Weiditz’s drawing is itself a striking representation of bodies at play. But as a representation of sport, it is lacking. He does not represent the rules, the architecture, or the team-based structure of the game, either visually or verbally. We have no other description of the performance at the court of Charles V, so we cannot say for sure what it consisted of, but we do know that it was not merely two players but rather two full teams of ballplayers who arrived with Cortés. Even lacking the architecture of a ball court, some temporary boundaries would have been set to make play possible. And there would likely have been architecture ready at hand. Although Europe did not have anything like the long tradition of institutionalized ball play found in the Americas, it was in the midst of its own ball game craze. Early iterations of pallone, jai alai, rugby, football, and tennis were being played across the continent, and, like the Mesoamerican game, these offered a site for high-stakes gambling by gaming spectators. The early form of tennis, also known as jeu de paume or pallacorda, was wildly popular: courts could be found in every city and in most small towns. Antonio Scaino’s Trattato della Palla Corda (Treatise on the Game of the Ball), the first published codification of a European sport, would appear in print in 1555, just twenty-five years after the Aztec demonstration. Charles himself was an enthusiastic player of the game, with multiple enclosed tennis courts in at least one of his palaces.
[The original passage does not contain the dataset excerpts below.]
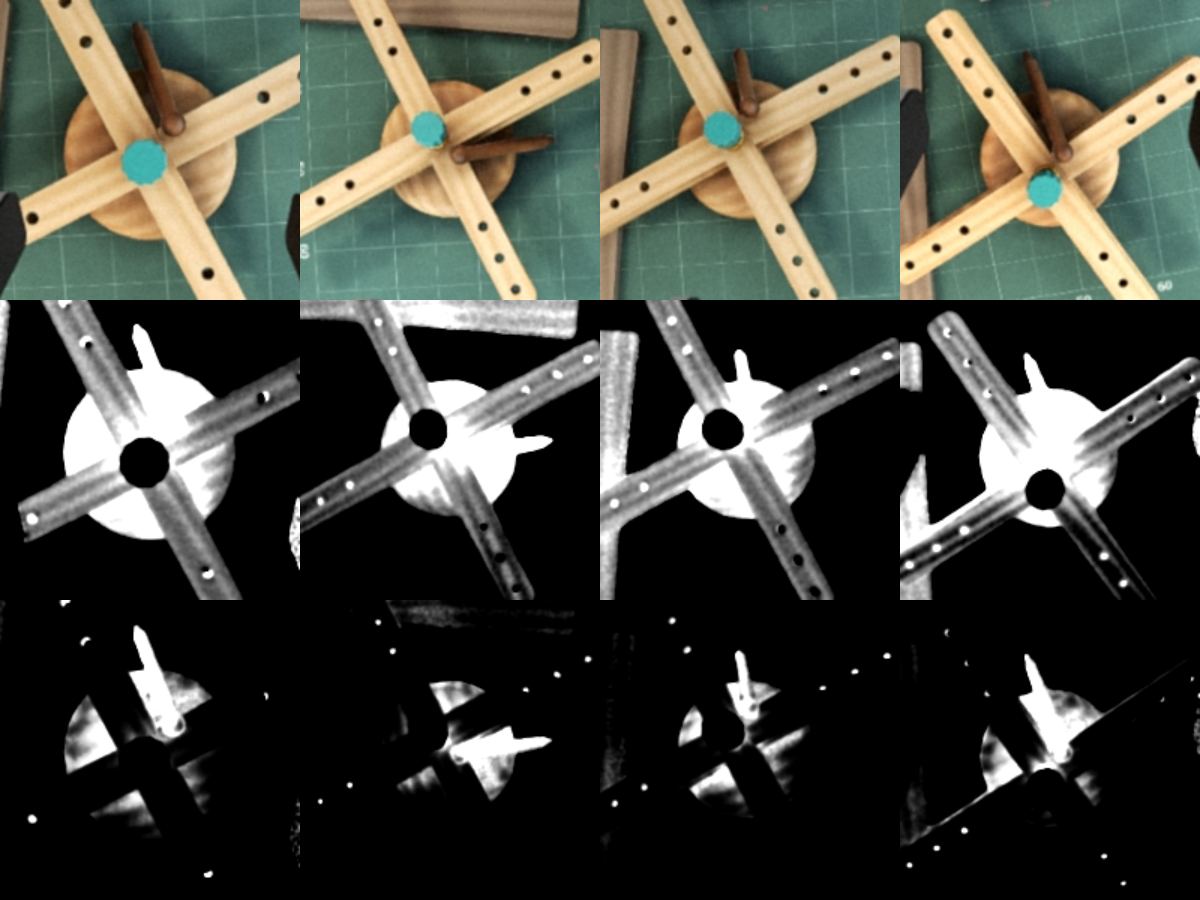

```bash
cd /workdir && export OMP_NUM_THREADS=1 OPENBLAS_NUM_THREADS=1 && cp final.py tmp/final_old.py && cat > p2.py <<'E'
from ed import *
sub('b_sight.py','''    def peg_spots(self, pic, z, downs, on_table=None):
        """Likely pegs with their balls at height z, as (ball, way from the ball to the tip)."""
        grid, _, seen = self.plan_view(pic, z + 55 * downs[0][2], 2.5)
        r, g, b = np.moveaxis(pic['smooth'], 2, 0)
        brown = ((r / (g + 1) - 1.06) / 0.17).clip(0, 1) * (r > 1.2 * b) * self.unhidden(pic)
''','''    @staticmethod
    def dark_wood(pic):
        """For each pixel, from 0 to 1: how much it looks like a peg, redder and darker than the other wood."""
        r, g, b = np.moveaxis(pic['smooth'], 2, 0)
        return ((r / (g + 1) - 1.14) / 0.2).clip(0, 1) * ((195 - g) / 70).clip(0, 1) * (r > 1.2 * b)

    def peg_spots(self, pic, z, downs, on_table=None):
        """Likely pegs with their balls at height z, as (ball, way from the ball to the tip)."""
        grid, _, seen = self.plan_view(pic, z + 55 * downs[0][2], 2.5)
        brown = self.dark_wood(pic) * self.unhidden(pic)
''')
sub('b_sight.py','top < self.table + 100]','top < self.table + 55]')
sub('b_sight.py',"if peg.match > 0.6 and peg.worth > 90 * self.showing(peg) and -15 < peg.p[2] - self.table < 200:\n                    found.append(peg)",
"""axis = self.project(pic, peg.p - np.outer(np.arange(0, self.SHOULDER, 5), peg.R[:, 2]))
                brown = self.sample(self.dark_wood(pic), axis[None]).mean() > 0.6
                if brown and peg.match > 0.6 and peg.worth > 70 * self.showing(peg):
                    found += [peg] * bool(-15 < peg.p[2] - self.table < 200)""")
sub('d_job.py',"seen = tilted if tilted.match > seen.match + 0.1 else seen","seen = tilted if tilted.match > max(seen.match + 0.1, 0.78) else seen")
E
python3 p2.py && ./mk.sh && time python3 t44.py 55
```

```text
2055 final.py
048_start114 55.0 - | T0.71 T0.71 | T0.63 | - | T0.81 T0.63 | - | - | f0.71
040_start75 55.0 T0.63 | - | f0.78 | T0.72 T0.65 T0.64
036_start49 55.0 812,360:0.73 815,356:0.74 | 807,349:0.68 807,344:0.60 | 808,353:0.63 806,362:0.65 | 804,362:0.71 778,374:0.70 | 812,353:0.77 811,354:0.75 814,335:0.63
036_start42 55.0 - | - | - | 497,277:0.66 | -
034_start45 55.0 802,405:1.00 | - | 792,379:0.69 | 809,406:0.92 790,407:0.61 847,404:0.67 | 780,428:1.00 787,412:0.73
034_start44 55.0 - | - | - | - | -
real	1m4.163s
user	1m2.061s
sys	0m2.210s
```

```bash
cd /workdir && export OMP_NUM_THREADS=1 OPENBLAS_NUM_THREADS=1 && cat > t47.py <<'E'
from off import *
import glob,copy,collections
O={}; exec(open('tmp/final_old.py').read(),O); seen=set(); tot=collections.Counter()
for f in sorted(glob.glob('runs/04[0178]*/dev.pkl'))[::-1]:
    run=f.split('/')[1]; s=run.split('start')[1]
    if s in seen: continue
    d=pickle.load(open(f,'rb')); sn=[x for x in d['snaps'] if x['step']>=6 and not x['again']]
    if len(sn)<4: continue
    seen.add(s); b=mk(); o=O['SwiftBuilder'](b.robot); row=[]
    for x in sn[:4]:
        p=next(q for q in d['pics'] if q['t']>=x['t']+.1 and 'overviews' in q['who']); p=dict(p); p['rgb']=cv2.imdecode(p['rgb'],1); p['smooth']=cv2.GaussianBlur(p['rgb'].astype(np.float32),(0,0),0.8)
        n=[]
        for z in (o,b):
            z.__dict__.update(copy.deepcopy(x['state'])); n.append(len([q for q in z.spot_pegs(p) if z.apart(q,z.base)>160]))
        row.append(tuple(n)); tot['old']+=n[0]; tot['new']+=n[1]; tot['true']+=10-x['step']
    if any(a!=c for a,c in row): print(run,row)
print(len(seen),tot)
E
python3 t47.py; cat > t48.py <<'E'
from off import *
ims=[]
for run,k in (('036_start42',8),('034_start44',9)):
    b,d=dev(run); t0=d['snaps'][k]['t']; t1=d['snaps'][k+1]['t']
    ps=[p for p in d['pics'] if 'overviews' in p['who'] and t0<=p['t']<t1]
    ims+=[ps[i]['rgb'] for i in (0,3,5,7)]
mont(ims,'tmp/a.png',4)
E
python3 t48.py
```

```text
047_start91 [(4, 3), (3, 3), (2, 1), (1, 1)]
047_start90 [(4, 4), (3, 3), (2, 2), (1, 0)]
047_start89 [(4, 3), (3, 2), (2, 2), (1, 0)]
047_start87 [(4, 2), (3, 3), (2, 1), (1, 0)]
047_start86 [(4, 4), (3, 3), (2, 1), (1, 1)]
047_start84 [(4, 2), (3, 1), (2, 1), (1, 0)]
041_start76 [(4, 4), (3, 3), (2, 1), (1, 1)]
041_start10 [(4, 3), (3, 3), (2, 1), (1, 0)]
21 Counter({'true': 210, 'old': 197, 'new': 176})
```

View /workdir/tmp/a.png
The elite class of Europe at the time was using balls and ball games as a metaphor for understanding and communicating a new social and natural order of things, which on the surface makes it a little strange that there is not more of a record of the reaction to the Aztecs’ dramatic demonstration of their ball game, and raises the question: why didn’t rubber technology make the leap across the ocean at this moment?

Herri met de Bles, Landscape with David and Bathsheba, ca. 1535–1540. There are a number of Dutch paintings from this period on the theme of David and Bathsheba that are famous in the history of sport because they include some of the earliest representations of an enclosed jeu de paume court, located on the grounds of a palace belonging to Charles V. Roger Morgan, historian of real tennis, suggests that the paintings used the biblical allegory to evade the censors and allow for a sly protest against Charles V, who was hated by many for his suppression of the Protestant Reformation. Courtesy Bridgeman Images.

Historian of science Londa Schiebinger tells us to look at instances of the “nontransfer of important bodies of knowledge from the New World into Europe” in order to reframe “questions about ‘how we know’ to include questions about what we do not know, and why not.”[15] Her point is that, often, ignorance is not an absence, but an outcome of cultural and political struggles. This was the case here, played out in the realm of technical knowledge: while the colonizers did record the Aztec process for making rubber balls, including the use of juice from the Ipomoea alba species of morning glories in the processing of the latex, they failed to recognize the key role that this sulfur-rich liquid played in enabling rubber objects to hold their form across time and temperature.[16] (It should be noted that practicalities also played a role; liquid latex did not travel well, and it had a strong odor, especially when exposed to heat.) But perhaps most importantly, the Europeans recognized neither the deep semantic power of the material nor its related economic value. For Mesoamerican societies, rubber was etymologically bound up with its extraction form—and with the body, power, pain, and magic. The indigenous names—which translate as “blood,” “tears of the tree,” “milk of tree”—figure rubber as a bodily fluid, one that requires some rip in the body’s skin or psyche before it can pour forth. As well as using it to make balls for their ritual games, these societies burned it as incense, used it for waterproofing and hafting weapons, and, in its liquid form, to mark the bodies of those about to be sacrificed to the gods. For the Aztec, it was a tribute material, demanded as payment from conquered peoples. But the conquistadors had arrived with a clear idea of what materials they wanted to amass: silver, gold, and other precious metals. In their scheme of things, rubber was neither sacred nor especially economically valuable, and ball games were not the kind of activity that warranted serious cultural representation. In Europe, sport was not sport as we know it, quite yet.

4.
The return to rubber occurred after the recentering of the Western world—after west of Rome was replaced by west of the prime meridian in Greenwich, and the sixteenth-century powers, now suddenly located in “the south,” were themselves rendered somewhat peripheral.[17] During the long nineteenth century, the schoolboys, soldiers, sportsmen, botanists, bureaucrats, explorers, inventors, industrialists, and indentured laborers of the British Empire transformed rubber into one of the essential materials of the industrial revolution and laid the foundation for the landscape of global sport that we know today.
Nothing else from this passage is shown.